Americas

Asia

Oceania

Shweta Sharma
Senior Writer

Orca to offer armor against AI adoption risks

News
19 Mar 20244 mins
Risk ManagementSecurity Software

The company's new AI-security posture management (AI-SPM) offering is designed to secure an organization’s AI projects from sensitive access risks.

To help companies scale business operations with AI without having to worry about the technology’s underlying risks, cybersecurity provider Orca Security has rolled out an AI-SPM offering available through its flagship, SaaS-based cloud security platform.

Orca claims the new AI-SPM capabilities, including features such as AI bill of materials (BOM), sensitive data detection, and public access visibility, will help organizations securely access popular AI services including Amazon Sagemaker and Bedrock, Azure Open AI, and Vertex AI.

“Orca revealed through its 2024 State of Cloud Security research that 82% of AWS SageMaker users have exposed notebooks, which can often contain sensitive training data,” Orca said in a press statement. “This makes the cloud resources AI models rely upon a potentially lucrative target for attackers.”

Apart from the AI-SPM offering, Orca’s SaaS platform presently offers a suite of cloud security capabilities including cloud-native application protection (CNAP), cloud security posture management (CSPM), cloud workload protection (CWP), cloud infrastructure entitlement management (CIEM), and cloud detection and response, among others.

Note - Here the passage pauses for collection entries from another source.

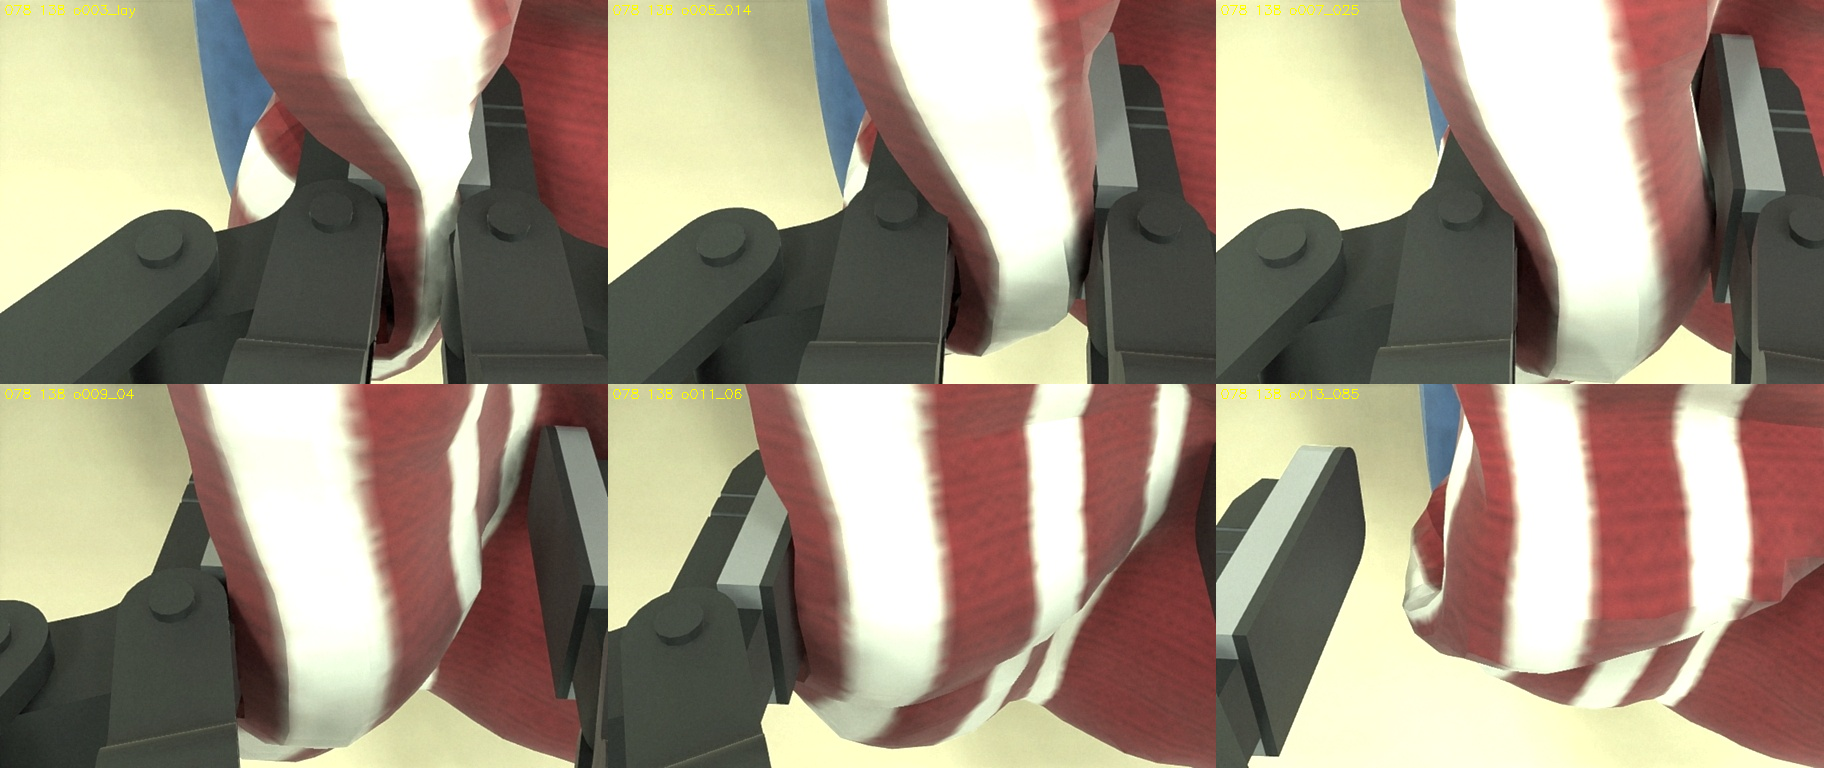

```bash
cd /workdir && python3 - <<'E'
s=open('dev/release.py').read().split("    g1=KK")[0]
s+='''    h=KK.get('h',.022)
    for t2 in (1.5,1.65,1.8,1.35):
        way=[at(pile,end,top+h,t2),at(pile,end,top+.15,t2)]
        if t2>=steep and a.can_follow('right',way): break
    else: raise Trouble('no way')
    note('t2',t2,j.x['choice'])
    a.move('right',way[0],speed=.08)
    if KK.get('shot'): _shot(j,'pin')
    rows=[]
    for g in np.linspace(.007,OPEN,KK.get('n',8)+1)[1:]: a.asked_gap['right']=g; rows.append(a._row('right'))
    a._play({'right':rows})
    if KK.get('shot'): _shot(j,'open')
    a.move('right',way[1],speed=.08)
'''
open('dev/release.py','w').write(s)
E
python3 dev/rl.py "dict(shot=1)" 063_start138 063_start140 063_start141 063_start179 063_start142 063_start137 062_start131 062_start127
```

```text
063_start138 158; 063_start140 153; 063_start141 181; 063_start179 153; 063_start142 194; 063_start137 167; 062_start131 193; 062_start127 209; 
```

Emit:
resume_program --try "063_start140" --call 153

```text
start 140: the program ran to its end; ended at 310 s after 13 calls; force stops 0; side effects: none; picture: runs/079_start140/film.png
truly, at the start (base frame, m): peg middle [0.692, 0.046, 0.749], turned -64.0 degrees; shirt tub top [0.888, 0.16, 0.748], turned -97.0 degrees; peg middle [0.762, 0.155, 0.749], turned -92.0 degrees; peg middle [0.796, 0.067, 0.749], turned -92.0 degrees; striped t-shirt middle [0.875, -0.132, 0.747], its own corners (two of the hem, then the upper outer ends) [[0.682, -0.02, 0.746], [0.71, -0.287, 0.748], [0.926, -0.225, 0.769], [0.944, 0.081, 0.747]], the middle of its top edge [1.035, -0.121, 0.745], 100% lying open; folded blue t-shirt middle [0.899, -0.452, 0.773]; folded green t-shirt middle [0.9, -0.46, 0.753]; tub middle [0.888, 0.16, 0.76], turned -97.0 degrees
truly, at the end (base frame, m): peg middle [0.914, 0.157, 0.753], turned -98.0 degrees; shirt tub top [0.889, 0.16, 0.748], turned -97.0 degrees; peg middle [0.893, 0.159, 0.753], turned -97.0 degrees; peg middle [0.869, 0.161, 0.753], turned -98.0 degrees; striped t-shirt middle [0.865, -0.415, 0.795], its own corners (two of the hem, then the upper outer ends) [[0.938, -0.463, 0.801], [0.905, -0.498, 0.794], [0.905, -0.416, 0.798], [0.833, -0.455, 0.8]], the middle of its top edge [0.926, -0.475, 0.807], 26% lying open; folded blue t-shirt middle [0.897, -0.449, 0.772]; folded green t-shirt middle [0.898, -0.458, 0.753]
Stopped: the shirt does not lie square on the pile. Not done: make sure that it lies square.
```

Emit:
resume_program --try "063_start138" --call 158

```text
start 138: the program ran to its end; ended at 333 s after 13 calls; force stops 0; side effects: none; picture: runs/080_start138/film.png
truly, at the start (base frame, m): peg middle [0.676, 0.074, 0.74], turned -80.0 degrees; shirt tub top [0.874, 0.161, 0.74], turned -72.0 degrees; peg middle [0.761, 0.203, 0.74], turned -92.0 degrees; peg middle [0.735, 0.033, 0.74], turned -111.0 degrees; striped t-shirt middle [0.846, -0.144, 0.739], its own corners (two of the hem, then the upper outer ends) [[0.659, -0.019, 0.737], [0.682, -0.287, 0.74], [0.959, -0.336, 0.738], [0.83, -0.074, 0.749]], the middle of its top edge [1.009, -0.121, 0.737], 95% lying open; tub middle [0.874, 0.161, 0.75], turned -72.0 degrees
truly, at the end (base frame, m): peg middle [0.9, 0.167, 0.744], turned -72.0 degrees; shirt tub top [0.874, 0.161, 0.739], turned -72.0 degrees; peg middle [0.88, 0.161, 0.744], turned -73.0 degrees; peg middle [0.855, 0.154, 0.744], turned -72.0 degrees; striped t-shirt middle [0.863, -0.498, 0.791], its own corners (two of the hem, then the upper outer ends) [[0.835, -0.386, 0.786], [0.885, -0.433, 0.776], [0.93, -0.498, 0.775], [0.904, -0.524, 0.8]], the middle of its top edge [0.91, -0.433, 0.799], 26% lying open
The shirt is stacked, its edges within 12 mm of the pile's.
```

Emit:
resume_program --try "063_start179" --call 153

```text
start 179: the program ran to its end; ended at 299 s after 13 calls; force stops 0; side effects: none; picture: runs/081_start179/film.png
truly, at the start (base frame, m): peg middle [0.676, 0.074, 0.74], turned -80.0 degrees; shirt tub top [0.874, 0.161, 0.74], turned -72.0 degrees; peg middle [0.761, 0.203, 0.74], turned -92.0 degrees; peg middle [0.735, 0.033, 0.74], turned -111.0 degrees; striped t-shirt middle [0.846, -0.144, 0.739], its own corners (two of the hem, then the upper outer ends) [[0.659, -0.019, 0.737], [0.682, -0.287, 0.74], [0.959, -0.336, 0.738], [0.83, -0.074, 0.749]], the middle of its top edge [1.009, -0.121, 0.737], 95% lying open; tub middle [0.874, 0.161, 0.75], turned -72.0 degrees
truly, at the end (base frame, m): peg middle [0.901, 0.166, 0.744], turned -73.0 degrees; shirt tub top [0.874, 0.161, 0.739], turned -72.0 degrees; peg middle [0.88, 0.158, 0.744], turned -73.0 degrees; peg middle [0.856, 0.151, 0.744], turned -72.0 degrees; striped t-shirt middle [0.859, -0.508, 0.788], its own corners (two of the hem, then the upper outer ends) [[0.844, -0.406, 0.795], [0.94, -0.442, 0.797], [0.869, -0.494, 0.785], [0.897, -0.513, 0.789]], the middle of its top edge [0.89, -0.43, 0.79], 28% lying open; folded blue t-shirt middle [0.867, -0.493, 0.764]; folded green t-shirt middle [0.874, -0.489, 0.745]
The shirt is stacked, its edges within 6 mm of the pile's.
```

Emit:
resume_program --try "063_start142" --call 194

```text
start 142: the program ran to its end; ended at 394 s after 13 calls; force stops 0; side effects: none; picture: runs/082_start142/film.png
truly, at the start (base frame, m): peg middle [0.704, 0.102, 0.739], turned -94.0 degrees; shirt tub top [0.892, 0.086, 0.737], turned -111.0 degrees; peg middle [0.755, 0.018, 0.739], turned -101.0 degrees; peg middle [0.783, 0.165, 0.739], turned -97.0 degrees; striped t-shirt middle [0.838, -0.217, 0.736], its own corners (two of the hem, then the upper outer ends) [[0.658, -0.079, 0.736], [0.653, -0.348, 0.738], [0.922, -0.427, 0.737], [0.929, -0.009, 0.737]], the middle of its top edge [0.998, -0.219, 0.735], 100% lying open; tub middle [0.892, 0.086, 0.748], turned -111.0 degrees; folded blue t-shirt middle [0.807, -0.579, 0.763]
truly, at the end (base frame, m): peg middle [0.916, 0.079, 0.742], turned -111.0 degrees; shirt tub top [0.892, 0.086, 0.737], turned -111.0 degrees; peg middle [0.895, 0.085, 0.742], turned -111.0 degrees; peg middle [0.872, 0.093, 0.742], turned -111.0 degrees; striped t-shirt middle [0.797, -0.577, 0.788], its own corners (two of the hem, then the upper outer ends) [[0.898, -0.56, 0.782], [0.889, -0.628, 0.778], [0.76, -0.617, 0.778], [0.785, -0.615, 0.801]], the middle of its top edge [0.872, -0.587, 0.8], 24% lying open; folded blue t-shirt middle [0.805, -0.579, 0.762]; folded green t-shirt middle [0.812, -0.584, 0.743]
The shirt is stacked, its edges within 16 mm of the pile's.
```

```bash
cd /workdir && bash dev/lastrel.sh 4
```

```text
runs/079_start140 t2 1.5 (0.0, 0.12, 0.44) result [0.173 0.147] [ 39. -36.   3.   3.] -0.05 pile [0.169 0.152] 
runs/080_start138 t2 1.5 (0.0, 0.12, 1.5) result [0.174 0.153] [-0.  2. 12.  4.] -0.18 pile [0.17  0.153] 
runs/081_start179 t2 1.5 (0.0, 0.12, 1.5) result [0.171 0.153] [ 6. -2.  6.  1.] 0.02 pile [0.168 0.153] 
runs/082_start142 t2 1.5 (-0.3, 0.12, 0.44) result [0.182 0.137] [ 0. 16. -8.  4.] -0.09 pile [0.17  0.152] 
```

Works on existing SideScanning capabilities

According to Orca, the new AI-SPM offering is built on the company’s existing “side scanning” capabilities for cloud-based workloads. Orca’s side scanning is an agentless, cloud workload visibility offering that collects data from the workload’s runtime block storage to provide a virtual read-only view.

“With the introduction of AI-SPM, Orca is leveraging its patented agent-less SideScanning technology to provide the same visibility, risk insight, and deep data for AI models that it does for other cloud resources,” Orca said. “The tool also addresses use cases unique to AI security, including detecting sensitive data in training sets.”

Experts, however, think the SideScanning technology could use real-time support. “The side scanning is primarily useful for visibility but the technology is not real-time threat detection and response, it takes data from the cloud APIs and comes with a built-in lag. From a posture perspective and visibility, this is helpful, but for investigation and response, something real-time is required,” said Story Tweedie-Yates, head of product marketing for RAD Security.

This AI visibility enables Orca to create an inventory of all the AI models deployed within organizational environments, allowing organizations to build an AI bill of materials (BOM). This capability has a detection range of 50 AI models and software packages at launch, including Azure OpenAI, Amazon Bedrock, Google Vertex AI, AWS SageMaker, Pytorch, TensorFlow, OpenAI, Hugging Face, Langchain, etc.

“An AI/ML BOM is extremely difficult to manage because the sources are highly fragmented,” said Gil Geron, CEO, and co-founder of Orca. “Organizations use a combination of different services and unifying all this information into one coherent inventory and security flow is difficult, but Orca is well positioned to do so with its wide array of security capabilities, including CIEM, agentless workload scanning, DSPM, and shift-left repository scanning.”

Additional detection and protection offerings

Apart from the AI/ML BOM, the new offering provides advanced detection capabilities for sensitive data exposed within and close to a company’s existing AI projects. The sensitive data may include telephone numbers, email addresses, social security numbers, or personal health information.

Additionally, the offering provides third-party and public access detection to these AI projects.

Third-party access detection leverages Orca’s code repository scanning to detect when keys and tokens to AI services such as OpenAI, and Hugging Face, are unsafely exposed in code repositories and alert the organization in order to prevent leakage of the models or training data, according to the company.

For Public access detection, Orca uses its existing insight into AI model settings and network access to alert the organization whenever an AI data source is publicly accessible. Within the AI-SPM offering, Orca has also launched a new “AI best practices” compliance framework, with a set of rules for the proper upkeep of AI in organizations. This will typically cover areas like AI models network security, data protection, access controls, and identity and access management (IAM).

“Much of app development is happening in cloud environments, so it is particularly important for cloud security providers like Orca to provide AI-specific security measures,” Tweedie-Yates said. “This offering should provide great support for organizations that want to get a head start on implementing AI-specific security in their organizations, and hopefully more CSPM providers will follow this lead.”